図3aに示すように、本発明の一実施形態に係る釣状況検知・伝達装置1の振動生成部12は、本体部20と、該本体部20の内部に設けられたアクチュエータ部21と、を備えるように構成される(両側自由端又は片側固定端等とすることが可能であるが、これらに限られない)。また、当該本体部20には、蓋部22が設けられるようにしてもよい。また、
図3bは、
図3aに示した振動生成部12が振動する様子を示したものである。
【0030】
本発明の一実施形態に係る釣状況検知・伝達装置1によれば、釣竿に設けることができ、釣状況を的確かつ確実に検知し、これを釣人に伝達することが可能となる。これにより、釣人は、アタリ、アタリ以前の釣糸や釣針等の状況やアタリ以降の釣糸や釣針等の状況を広く知ることができるため、釣人の技量によらず釣果の大幅な向上や釣への関心の向上に繋げることができる。ここで、従来、誘い動作の際に手元で感じることができる感覚(振動)は、負荷が強くなったり弱くなったりという感覚でしか伝わらず、単独では、状況を判断し難いため、穂先の動きを目視で確認しながら錘が着底したことや、誘い幅、誘い速さが適当であるかを判断する必要があったが、本発明の一実施形態に係る釣状況検知・伝達装置1によれば、釣状況を的確かつ確実に検知し、これを釣人に伝達することが可能となる。
【0031】
より具体的には、本発明の一実施形態に係る釣状況検知・伝達装置1は、上述の振動生成部12を備えることにより、釣り状況を的確に把握することができ、例えば、餌が残っているか否かが分かったり、誘い動作を行う場合は、誘い動作の幅や速さを触感として感じることができたり、着底を明確に判断できたり、微妙な前アタリも感じることができる、ということが挙げられる。その結果、様々なフィードバックを得ることができることとなるため、釣りが飽きないということに繋がる。
【0032】
ここで、端部に釣針16を有する釣糸が取付けられた釣竿11という場合、当該端部は、仕掛けの種類によっては、厳密な意味で端部とはならない場合もある。例えば、釣糸の端部に仕掛けやルアー若しくはその他の部材が設けられ、これらに釣針16が設けられることもあるし、釣糸自体が複数の釣糸で構成されていたり、複数の釣糸とこれらの釣糸間に別の中間部材が取付けられるなど様々な態様が考えられる。以上のことから、釣糸には、1つの釣糸、複数の釣糸、又は複数の釣糸とこれらの間に設けられた中間部材とで構成され得、釣糸の端部に釣針を設けるという場合、釣糸の端部に直接又は中間部材(仕掛けやルアー等が想定されるがこれらに限られない)を介して設けることを意味するものと理解されたい。
【0033】
図3に示すように、本発明の一実施形態に係る釣状況検知・伝達装置1において、当該本体部20は、内部が中空に形成され、アクチュエータ部21は、当該本体部20の側部23(側部23の側壁や側部の上面、側部が段部の場合は当該段部等が考えられるがこれらに限られない)に少なくともその一端部24が支持又は固定される。このようにして、アクチュエータ部21が面に固定されていないため、アクチュエータ部21が発する振動を阻害したり減衰させないことが可能となる。

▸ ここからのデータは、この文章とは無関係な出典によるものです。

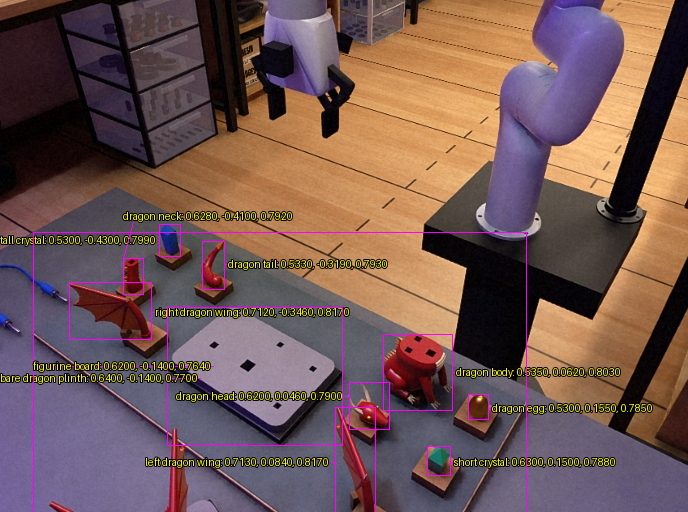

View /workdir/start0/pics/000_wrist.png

図3の例では、アクチュエータ部21は、当該本体部20の側部にその両端部24が支持されているが、支持の態様は様々に考えられ、特定の態様に限定されるものではない。
【0034】
本発明の一実施形態に係る釣状況検知・伝達装置1において、当該アクチュエータ部21は、当該本体部20の側部23に少なくともその一端部24が支持又は固定された状態で、該少なくとも一端部24以外の部分が該本体部20に接触しないように、該本体部20の内部に設けられる。このようにして、アクチュエータ部21が面に固定されていないため、アクチュエータ部21が発する振動を阻害したり減衰させないことが可能となる。
【0035】
本発明の一実施形態に係る釣状況検知・伝達装置1において、当該アクチュエータ部21は、板状アクチュエータである。ここで、板状アクチュエータが望ましい理由は、まず、振動生成12の振動波形を釣人の実釣感覚と同化させるのに最適であること(板の変形形態が釣竿の変形形態と同じで、穂先の変形・振動が手元にあるように感ずる)、次に、物理的な変形により、低周波数(1Hz~)の振動も感じ取ることができるからである。
【0036】
図3に示すように、本発明の一実施形態に係る釣状況検知・伝達装置1において、本体部20の側部23に段部25が設けられ、アクチュエータ部21は、該段部25に少なくともその一端部24(図示の例では、その両端部24)が載置される。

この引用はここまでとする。